Pesantren dikenal sebagai pusat pendidikan keagamaan yang terus berkembang dan beradaptasi dengan kondisi zaman. Adaptasi dilakukan tanpa destruksi tradisi yang telah dilestarikan sejak masa awal pendiriannya. Hal demikian tidak saja tampak pada tradisi yang bersifat ritual, seperti marhabanan dan tahlilan, tetapi juga tradisi intelektual.
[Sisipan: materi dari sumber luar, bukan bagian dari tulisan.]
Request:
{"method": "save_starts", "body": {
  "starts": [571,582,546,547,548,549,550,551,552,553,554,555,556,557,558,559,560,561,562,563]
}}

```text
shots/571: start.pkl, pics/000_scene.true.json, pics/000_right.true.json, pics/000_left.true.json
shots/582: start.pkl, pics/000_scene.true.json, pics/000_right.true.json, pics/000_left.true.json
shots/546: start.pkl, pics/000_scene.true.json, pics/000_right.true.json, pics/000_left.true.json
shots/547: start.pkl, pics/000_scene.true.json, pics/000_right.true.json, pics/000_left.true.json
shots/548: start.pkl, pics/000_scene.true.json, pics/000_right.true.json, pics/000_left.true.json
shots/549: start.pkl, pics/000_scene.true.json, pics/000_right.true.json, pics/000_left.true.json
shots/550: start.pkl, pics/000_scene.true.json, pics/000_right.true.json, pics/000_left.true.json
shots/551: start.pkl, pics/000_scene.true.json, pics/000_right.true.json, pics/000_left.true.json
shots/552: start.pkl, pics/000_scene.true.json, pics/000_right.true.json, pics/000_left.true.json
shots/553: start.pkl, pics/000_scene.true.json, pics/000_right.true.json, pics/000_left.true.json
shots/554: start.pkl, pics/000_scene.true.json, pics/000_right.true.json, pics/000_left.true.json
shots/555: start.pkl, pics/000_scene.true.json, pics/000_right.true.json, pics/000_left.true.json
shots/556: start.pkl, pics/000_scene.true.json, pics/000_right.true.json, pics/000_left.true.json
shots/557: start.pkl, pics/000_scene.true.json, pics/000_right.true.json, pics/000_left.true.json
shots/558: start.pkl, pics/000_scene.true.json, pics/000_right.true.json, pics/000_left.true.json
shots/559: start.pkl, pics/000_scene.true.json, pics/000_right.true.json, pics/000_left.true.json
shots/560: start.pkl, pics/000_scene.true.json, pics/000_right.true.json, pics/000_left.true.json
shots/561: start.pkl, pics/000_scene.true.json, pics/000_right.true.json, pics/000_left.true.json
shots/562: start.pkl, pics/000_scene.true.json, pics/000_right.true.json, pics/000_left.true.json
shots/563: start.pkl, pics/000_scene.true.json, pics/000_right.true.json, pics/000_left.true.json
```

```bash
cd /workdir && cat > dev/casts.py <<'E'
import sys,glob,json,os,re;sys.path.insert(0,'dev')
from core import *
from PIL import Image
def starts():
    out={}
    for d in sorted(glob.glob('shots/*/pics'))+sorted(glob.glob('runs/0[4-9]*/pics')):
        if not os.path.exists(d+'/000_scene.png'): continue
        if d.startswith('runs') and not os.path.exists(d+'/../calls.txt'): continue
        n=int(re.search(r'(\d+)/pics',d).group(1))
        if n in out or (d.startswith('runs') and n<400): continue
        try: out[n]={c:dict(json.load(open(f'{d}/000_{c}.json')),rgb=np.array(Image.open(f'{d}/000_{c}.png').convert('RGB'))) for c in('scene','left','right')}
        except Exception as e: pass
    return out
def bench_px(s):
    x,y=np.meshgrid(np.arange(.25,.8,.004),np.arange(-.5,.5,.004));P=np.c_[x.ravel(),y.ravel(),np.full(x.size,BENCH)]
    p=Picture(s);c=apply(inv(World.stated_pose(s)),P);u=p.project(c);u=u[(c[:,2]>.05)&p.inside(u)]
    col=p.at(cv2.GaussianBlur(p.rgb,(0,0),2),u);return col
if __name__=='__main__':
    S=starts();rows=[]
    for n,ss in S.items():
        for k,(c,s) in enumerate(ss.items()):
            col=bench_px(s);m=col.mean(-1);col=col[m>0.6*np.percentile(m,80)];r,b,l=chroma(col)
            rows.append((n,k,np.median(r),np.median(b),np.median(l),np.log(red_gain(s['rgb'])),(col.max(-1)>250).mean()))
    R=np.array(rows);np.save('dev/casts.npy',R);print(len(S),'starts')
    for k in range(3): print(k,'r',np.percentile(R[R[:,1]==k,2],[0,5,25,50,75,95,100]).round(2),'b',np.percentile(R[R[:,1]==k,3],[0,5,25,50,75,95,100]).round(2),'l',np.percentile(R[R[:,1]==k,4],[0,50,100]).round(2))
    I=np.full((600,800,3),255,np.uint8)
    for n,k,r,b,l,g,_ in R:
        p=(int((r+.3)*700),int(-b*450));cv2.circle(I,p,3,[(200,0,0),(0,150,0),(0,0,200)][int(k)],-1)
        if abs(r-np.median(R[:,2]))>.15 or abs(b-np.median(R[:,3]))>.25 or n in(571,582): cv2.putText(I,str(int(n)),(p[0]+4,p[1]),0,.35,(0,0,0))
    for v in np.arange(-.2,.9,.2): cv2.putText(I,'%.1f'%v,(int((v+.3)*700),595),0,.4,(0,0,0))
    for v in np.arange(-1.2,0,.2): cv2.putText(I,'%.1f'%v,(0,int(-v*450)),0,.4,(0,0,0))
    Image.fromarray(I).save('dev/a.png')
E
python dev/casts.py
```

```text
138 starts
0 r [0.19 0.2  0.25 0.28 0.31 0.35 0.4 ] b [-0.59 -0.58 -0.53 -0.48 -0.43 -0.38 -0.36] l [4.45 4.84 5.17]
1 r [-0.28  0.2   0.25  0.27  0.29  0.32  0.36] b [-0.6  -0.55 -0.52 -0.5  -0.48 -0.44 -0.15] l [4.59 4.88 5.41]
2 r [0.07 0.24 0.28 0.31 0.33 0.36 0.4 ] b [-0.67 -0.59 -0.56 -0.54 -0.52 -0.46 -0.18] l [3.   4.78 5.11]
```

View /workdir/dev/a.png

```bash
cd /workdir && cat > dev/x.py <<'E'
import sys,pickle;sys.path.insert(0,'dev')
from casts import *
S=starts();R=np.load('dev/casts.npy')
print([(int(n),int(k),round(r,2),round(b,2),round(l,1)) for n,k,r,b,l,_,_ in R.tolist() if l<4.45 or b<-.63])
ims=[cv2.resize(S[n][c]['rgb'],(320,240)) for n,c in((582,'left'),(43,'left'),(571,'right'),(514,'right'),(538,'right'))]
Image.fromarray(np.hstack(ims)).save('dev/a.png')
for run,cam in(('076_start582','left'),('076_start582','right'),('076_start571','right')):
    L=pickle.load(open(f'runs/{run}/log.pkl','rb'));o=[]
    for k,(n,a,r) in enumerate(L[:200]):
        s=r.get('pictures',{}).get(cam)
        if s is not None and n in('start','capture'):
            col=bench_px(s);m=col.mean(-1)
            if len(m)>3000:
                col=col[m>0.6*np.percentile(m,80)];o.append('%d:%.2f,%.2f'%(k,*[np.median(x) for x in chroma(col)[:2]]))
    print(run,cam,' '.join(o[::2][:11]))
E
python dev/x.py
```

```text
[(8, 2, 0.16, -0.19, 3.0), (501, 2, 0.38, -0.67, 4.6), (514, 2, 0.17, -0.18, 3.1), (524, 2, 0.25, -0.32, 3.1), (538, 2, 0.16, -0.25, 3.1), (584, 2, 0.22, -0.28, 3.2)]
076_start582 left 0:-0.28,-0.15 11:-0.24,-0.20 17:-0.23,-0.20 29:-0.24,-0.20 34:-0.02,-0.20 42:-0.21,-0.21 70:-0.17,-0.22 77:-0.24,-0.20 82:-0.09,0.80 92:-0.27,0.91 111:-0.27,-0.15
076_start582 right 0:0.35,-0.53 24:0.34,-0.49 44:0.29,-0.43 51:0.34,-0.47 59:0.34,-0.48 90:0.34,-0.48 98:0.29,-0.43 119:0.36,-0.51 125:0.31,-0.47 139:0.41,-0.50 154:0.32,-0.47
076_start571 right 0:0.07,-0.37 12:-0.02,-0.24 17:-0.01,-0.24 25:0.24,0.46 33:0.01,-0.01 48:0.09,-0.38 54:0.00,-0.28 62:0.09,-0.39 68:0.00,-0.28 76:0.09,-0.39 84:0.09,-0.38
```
Kita sudah tentu mengenal dua metode pengajian yang masih dan tetap bertahan sampai era modern sekarang, yaitu sorogan dan bandongan.


KH Saifuddin Zuhri dalam Berangkat dari Pesantren (1987) mengartikan metode pertama sebagai model pembelajaran langsung kepada guru dengan bertatap muka. Santri dalam metode ini mengaji secara individu kepada kiai dan mengulang-ulang teks yang dibacanya beberapa kali. Sementara bandongan merupakan model pembelajaran yang memosisikan santri dalam jumlah yang tidak tentu memperhatikan dan membubuhi catatan pada teks yang dibaca kiai.


Para santri sampai saat ini masih menuliskan secara mandiri setiap teks yang hendak dikaji dan dipelajarinya. Mereka juga memberikan makna di setiap teksnya tanpa berharap ketinggalan satu kata pun. Hal ini telah dilakukan sejak lama. Catatan paling tua yang didapat di Pondok Buntet Pesantren pada akhir abad 19, yakni sekitar tahun 1880-an.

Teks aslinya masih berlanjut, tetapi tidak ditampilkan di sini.